Ramona Rivera
This August, Ateneo Art Gallery celebrates its 50th year as the country’s first modern art museum. What began as a donation of select artworks from artist Fernando Zobel in 1960 has evolved into quite a significant permanent collection of modern and contemporary Philippine art. Among over 200 pieces that Mr. Zobel bequeathed to the university are works by the country’s top modernists and avant-garde artists such as Vicente Manannsala, H.R. Ocampo, Cesar Legaspi, Anita Magsaysay-Ho, David Medalla, Roberto Chabet, Aturo Luz, and Napoleon Abueva.
In the spirit of Mr. Zobel’s pioneering efforts in advancing Philippine art, the Ateneo Art Gallery initiated in 2004 the first Ateneo Art Awards. The annual award is given to Filipino artists aged 35 and below in recognition of their outstanding work for the past twelve months. Among those who have received the Award are Geraldine Javier, Jayson Oliveria and Louie Cordero (2004); Ronald Ventura, Eric Zamuco and Annie Cabigting (2005); Poklong Anading (2006 & 2008), Mideo Cruz and Maya Muñoz (2006); Lyle Buencamino, Wawi Navarozza and MM Yu (2007); Kawayan De Guia and Marina Cruz (2008); and Patricia Eustaquio, Leeroy New and Kiri Lluch-Dalena (2009).
This year’s round –up with the theme, ‘Shattering States’, aims to “traverse the range and scale of art practice, and actively underscore the transgressions being carried out by artists rather than being an evocation of stasis or permanence.

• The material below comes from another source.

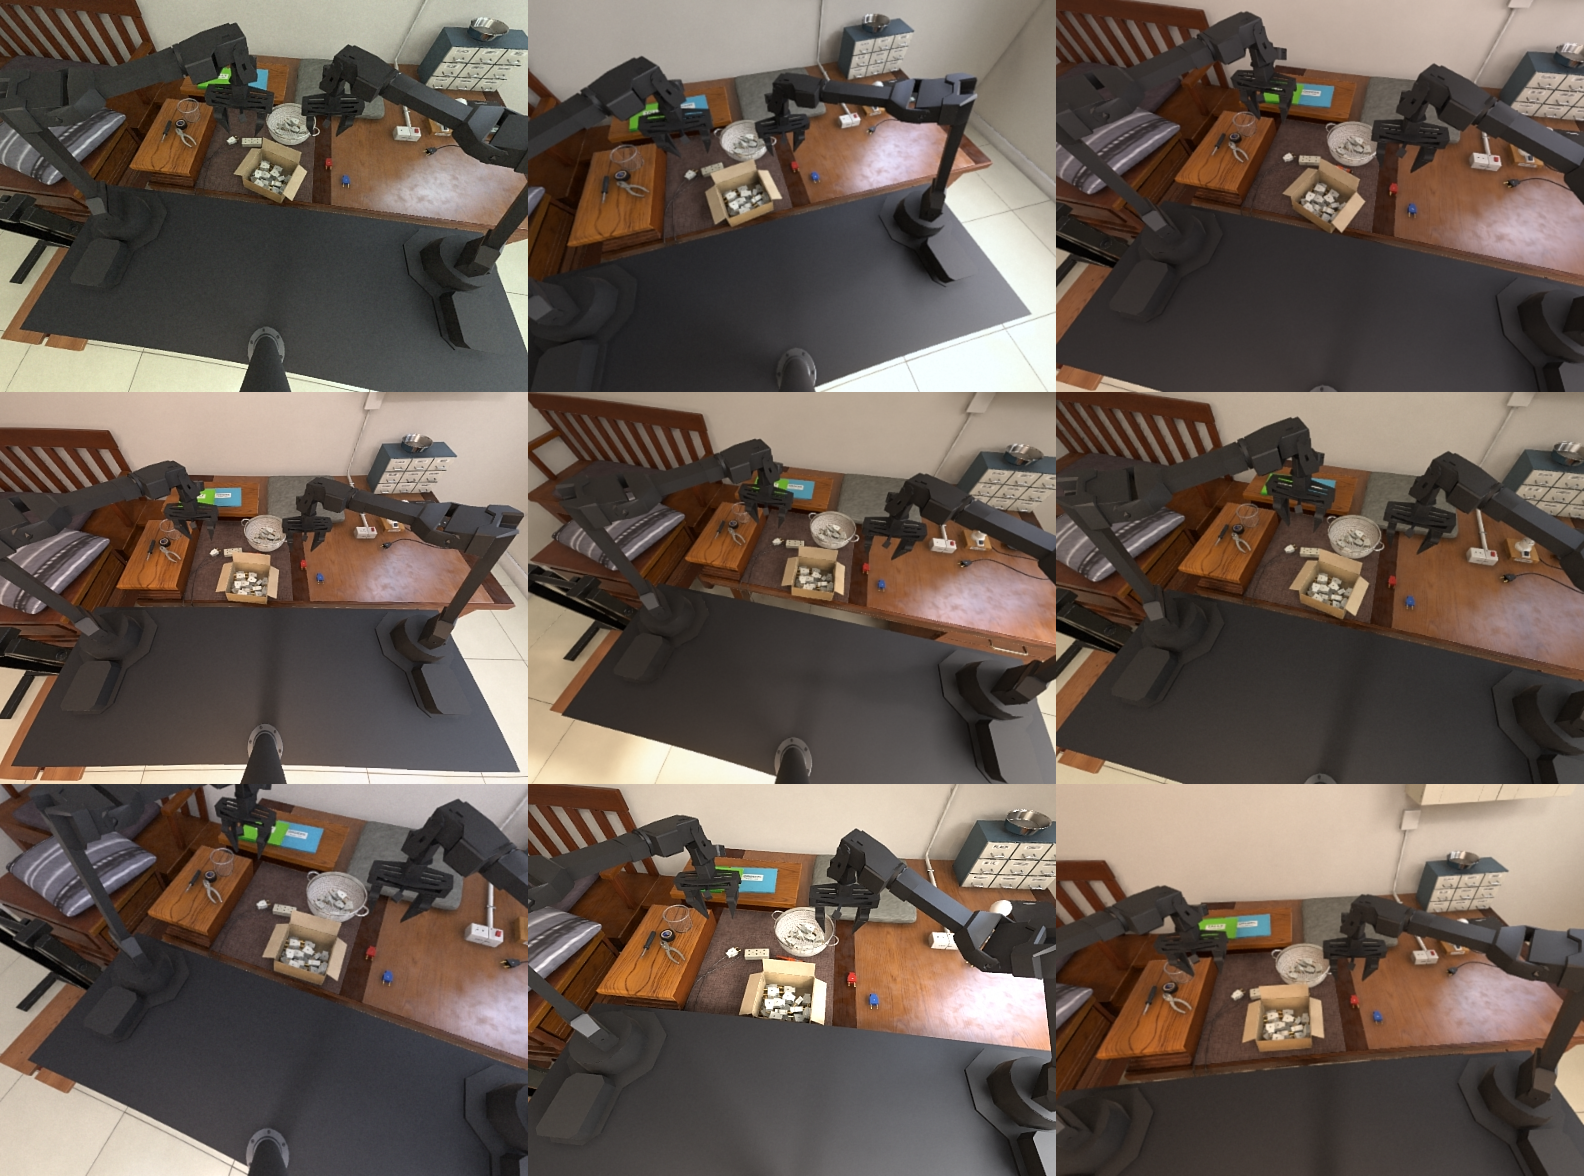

Ceaselessly challenging traditional media forms, this year presents an explosive gamut of artists whose codified works in one way or another hybridize manifestations that delineate and define the cutting edge.” Without a doubt these are good things to aspire for.
Over a hundred nominations were received this year from artists, gallery owners, curators, writers, academics, and previous winners and members of the jury of the Ateneo Art Awards. The twelve artists who made it to the short-list for this year’s Award are: Frankie Callaghan, Joey Cobcobo, Kiri Dalena, Leslie De Chavez, Kawayan De Guia, Patricia Eustaquio, Riel Hilario, Pow Martinez, Leeroy New, Mark Salvatus, Michelline Syjuco, and Rodel Tapaya.
They were selected by this year’s panel composed of Ramon E.S. Lerma (Director and Chief Curator, Ateneo Art Gallery), Fr. Rene Javellana, SJ (Associate Professor, Fine Arts Program, Ateneo de Manila University), Ma. Victoria Herrera (Independent Curator and Assistant Professor, University of the Philippines, Diliman), Trickie Lopa (Art Collector and Blogger), Dannie Alvarez (Museum Administrator, Yuchengco Museum), Nick Simonovic (Managing Director, Gagosian Gallery), Carlo Tadiar (Editor-in-Chief, Metro Home), Charlie Co (Visual artist), and Judy Freya Sibayan (Artist and Assistant Professor, De La Salle University).
Last August 12 at the Grand Atrium of the EDSA Shangri-la Plaza Mall, the three winners of this year’s Awards were announced: Pow Martinez, Leslie De Chavez and Mark Salvatus. Mr. Salvatus, who was first short-listed for the Award in 2008, is lucky this year, bagging two of the art residencies that come with the Awards. Apart from a cash prize, he will participate in the residency at the Common Room Networks Foundation in Bandung, Indonesia and the La Trobe University Art Center in Bendigo, Australia. Recipients of the residencies at Artesan Gallery & Studio in Singapore and a three-week, all-expense paid stay at the Art OMI in upstate New York courtesy of Ateneo Society member and art collector Marcel Crespo have yet to be declared.
Mr. Salvatus was chosen for his work ‘Secret Garden’, which was included in the exhibition Sungduan 5: Daloy ng Dunong at the National Museum last September 30 – November 15, 2009. Inspired by a tale of prisoners at the Quezon Provincial Jail who created a secret vegetable garden in their cell, Mr. Salvatus made an installation using fake plants made by the prisoners themselves out of recycled plastic bottles, and on an adjacent wall, a sticker based on the tattoo of a snarling tiger, which is the emblem of one of the gangs in the prison. While the work appeals to those with socio-political inclinations, the backstory is more interesting than the actual work, a weak installation of glossy decals and wishful decorations.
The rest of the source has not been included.